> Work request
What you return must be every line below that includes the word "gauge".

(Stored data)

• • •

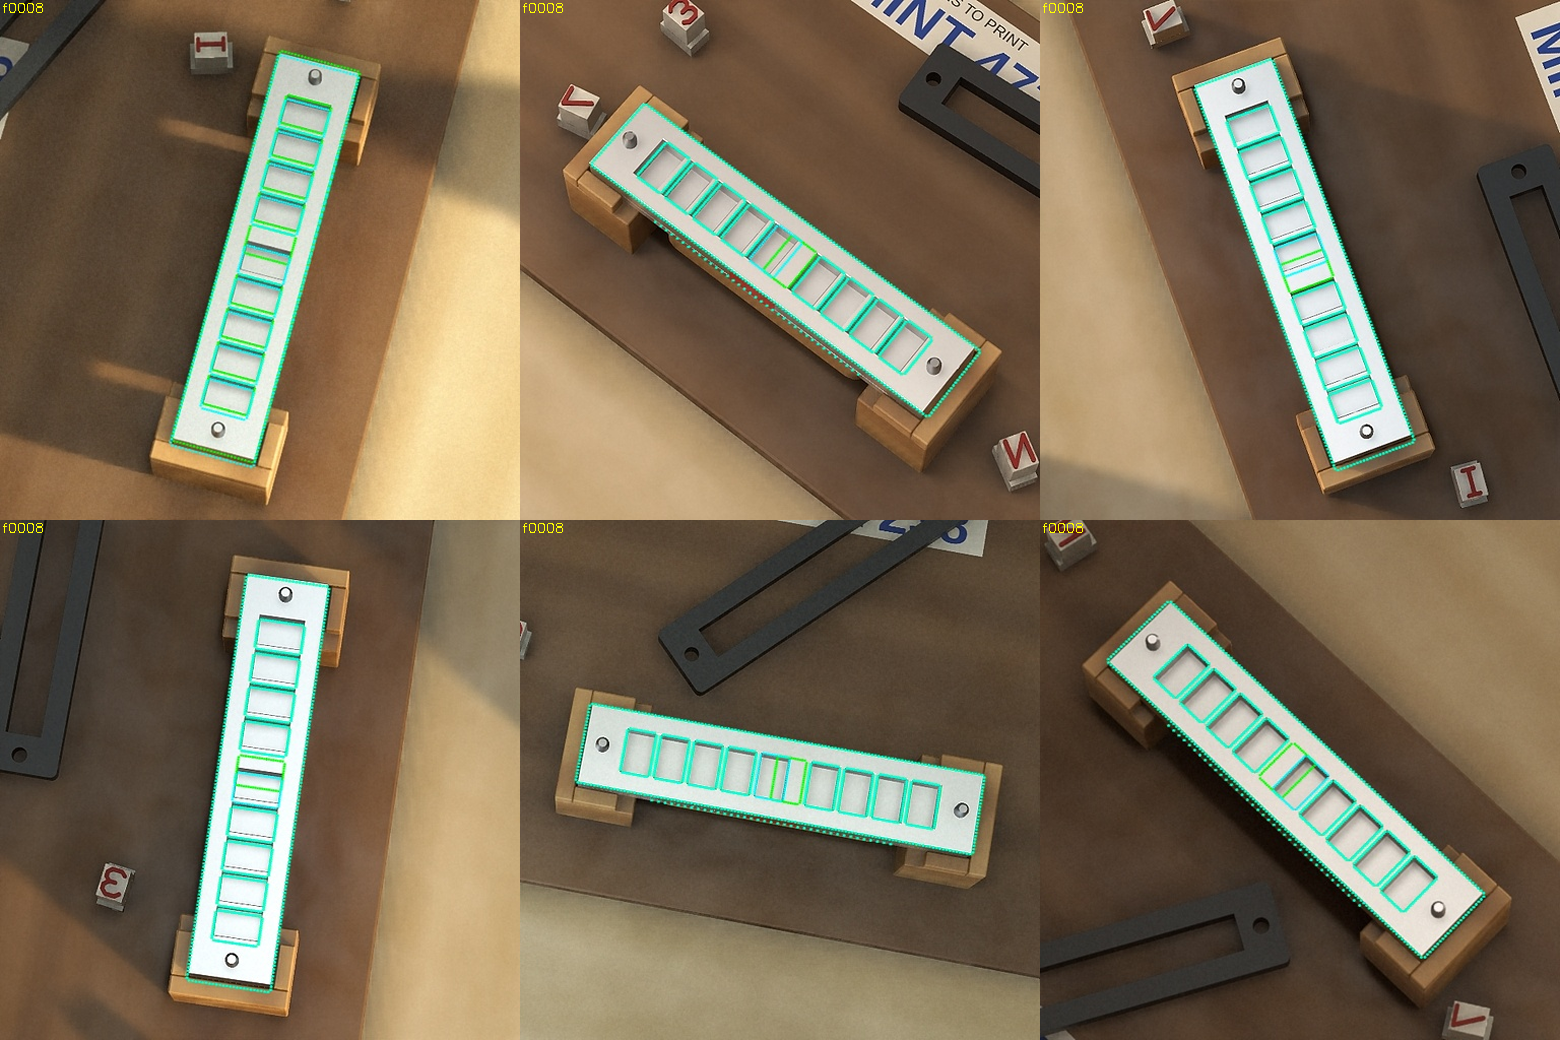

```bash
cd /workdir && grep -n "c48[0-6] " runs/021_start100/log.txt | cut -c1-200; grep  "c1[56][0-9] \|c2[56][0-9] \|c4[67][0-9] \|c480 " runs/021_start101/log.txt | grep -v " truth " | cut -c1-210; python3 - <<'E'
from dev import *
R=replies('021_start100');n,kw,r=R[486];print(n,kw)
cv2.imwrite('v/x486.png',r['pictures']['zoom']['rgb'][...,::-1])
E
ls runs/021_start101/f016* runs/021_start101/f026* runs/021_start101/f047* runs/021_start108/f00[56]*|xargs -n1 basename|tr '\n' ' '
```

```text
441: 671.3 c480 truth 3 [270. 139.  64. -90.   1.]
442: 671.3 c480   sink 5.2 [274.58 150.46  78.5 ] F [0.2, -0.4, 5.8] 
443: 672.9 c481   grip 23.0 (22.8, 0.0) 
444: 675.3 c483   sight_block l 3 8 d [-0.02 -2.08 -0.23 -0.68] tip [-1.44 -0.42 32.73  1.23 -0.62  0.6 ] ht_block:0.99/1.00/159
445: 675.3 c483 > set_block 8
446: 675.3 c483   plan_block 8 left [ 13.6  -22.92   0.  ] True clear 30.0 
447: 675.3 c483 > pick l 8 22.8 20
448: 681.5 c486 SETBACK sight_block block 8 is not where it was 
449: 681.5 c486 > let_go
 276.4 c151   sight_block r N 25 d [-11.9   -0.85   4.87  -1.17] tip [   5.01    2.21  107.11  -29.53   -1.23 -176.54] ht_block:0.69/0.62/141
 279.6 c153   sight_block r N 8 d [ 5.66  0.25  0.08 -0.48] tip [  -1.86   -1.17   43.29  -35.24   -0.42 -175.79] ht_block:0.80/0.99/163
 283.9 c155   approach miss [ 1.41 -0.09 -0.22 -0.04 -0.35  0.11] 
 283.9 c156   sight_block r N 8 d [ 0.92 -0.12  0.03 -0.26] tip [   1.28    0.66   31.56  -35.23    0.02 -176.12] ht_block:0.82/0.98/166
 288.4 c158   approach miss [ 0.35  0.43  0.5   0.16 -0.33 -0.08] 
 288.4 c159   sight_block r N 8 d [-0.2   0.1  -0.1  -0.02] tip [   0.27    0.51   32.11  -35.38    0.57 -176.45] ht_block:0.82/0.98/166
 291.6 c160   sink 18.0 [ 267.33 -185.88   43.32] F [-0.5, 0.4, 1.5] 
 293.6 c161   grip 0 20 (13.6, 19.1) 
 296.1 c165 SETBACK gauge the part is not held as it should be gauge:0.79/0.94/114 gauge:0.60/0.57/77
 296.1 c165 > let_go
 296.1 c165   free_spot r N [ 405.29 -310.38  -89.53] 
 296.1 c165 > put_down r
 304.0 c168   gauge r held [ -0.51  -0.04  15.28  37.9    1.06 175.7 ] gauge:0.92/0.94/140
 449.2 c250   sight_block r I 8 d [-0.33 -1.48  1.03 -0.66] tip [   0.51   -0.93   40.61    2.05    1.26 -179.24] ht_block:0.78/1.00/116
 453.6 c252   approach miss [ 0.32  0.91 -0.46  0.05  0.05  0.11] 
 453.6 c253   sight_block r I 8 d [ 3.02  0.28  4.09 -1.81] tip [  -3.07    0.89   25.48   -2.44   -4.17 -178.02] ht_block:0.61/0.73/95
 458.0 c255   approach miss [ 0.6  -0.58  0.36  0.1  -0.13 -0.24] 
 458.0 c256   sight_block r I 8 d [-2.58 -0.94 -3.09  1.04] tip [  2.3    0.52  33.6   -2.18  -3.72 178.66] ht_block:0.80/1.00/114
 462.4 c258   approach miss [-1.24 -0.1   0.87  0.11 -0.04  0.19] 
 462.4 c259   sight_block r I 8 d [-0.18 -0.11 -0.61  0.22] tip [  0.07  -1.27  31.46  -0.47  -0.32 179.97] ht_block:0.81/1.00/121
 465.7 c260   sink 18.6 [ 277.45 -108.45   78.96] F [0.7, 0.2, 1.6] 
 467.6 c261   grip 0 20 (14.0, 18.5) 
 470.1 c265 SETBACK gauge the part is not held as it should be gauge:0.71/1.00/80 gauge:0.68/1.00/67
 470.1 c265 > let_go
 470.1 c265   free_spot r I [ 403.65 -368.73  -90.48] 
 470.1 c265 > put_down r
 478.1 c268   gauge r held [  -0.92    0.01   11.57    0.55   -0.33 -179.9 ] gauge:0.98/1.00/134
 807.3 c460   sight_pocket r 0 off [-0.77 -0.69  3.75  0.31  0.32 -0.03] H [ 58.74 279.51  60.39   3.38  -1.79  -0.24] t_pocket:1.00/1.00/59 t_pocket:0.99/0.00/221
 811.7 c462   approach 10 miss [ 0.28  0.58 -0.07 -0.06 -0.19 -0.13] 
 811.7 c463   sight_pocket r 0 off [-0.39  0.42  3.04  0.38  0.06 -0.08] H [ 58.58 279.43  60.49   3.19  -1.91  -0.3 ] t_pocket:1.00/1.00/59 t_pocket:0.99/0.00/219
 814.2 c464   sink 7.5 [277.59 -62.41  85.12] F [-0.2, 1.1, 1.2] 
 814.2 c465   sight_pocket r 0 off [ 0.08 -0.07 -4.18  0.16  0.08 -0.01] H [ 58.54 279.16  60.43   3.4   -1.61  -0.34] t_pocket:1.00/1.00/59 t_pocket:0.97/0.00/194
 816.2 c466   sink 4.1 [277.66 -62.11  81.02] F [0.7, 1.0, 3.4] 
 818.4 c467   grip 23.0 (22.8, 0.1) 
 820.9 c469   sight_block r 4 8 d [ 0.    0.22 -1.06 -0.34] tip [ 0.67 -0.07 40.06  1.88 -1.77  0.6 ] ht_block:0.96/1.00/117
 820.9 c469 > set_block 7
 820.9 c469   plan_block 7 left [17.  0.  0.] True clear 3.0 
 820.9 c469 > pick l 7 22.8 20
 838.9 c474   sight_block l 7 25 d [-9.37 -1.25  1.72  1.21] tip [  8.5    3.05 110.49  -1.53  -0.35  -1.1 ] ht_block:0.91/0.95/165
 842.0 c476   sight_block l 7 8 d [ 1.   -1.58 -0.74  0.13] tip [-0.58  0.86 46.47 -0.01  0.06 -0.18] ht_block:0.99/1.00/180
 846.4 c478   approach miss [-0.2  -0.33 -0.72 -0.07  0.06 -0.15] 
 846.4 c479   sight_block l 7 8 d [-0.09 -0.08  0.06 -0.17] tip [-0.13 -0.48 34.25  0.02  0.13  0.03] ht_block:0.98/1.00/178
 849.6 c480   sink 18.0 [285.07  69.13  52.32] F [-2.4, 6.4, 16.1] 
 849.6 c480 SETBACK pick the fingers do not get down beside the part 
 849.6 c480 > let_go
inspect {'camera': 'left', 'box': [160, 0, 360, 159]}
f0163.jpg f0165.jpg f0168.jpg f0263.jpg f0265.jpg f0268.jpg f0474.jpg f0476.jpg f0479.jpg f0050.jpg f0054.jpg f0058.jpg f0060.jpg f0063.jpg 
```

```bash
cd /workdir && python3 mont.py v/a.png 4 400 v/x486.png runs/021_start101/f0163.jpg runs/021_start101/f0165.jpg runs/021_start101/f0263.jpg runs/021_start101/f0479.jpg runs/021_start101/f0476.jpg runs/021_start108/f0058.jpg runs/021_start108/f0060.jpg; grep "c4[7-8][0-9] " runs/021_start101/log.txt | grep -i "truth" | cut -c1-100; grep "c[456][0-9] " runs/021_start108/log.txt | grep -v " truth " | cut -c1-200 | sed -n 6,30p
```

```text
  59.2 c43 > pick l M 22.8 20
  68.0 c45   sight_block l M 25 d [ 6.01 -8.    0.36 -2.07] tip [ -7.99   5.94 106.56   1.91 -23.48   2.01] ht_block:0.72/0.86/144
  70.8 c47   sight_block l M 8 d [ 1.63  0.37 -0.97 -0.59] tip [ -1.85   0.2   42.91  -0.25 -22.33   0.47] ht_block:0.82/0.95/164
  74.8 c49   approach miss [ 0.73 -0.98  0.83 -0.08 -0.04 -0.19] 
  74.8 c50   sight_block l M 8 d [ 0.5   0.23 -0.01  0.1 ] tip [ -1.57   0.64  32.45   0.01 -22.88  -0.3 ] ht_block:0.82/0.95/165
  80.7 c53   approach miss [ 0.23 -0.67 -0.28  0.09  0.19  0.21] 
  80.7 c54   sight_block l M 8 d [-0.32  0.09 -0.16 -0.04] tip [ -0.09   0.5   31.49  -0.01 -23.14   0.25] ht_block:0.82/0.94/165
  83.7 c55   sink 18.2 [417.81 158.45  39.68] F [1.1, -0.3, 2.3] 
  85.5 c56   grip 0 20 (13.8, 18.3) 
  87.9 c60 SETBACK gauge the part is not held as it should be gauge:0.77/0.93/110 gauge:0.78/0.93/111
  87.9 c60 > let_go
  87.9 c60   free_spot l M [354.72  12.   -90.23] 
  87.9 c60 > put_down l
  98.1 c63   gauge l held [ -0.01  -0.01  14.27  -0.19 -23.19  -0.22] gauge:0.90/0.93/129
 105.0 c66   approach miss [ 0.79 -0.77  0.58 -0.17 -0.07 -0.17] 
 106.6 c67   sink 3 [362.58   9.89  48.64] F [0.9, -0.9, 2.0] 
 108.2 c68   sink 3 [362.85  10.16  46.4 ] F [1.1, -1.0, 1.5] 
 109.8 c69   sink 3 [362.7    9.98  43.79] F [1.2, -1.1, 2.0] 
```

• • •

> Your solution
 296.1 c165 SETBACK gauge the part is not held as it should be gauge:0.79/0.94/114 gauge:0.60/0.57/77
 304.0 c168   gauge r held [ -0.51  -0.04  15.28  37.9    1.06 175.7 ] gauge:0.92/0.94/140
 470.1 c265 SETBACK gauge the part is not held as it should be gauge:0.71/1.00/80 gauge:0.68/1.00/67
 478.1 c268   gauge r held [  -0.92    0.01   11.57    0.55   -0.33 -179.9 ] gauge:0.98/1.00/134
  87.9 c60 SETBACK gauge the part is not held as it should be gauge:0.77/0.93/110 gauge:0.78/0.93/111
  98.1 c63   gauge l held [ -0.01  -0.01  14.27  -0.19 -23.19  -0.22] gauge:0.90/0.93/129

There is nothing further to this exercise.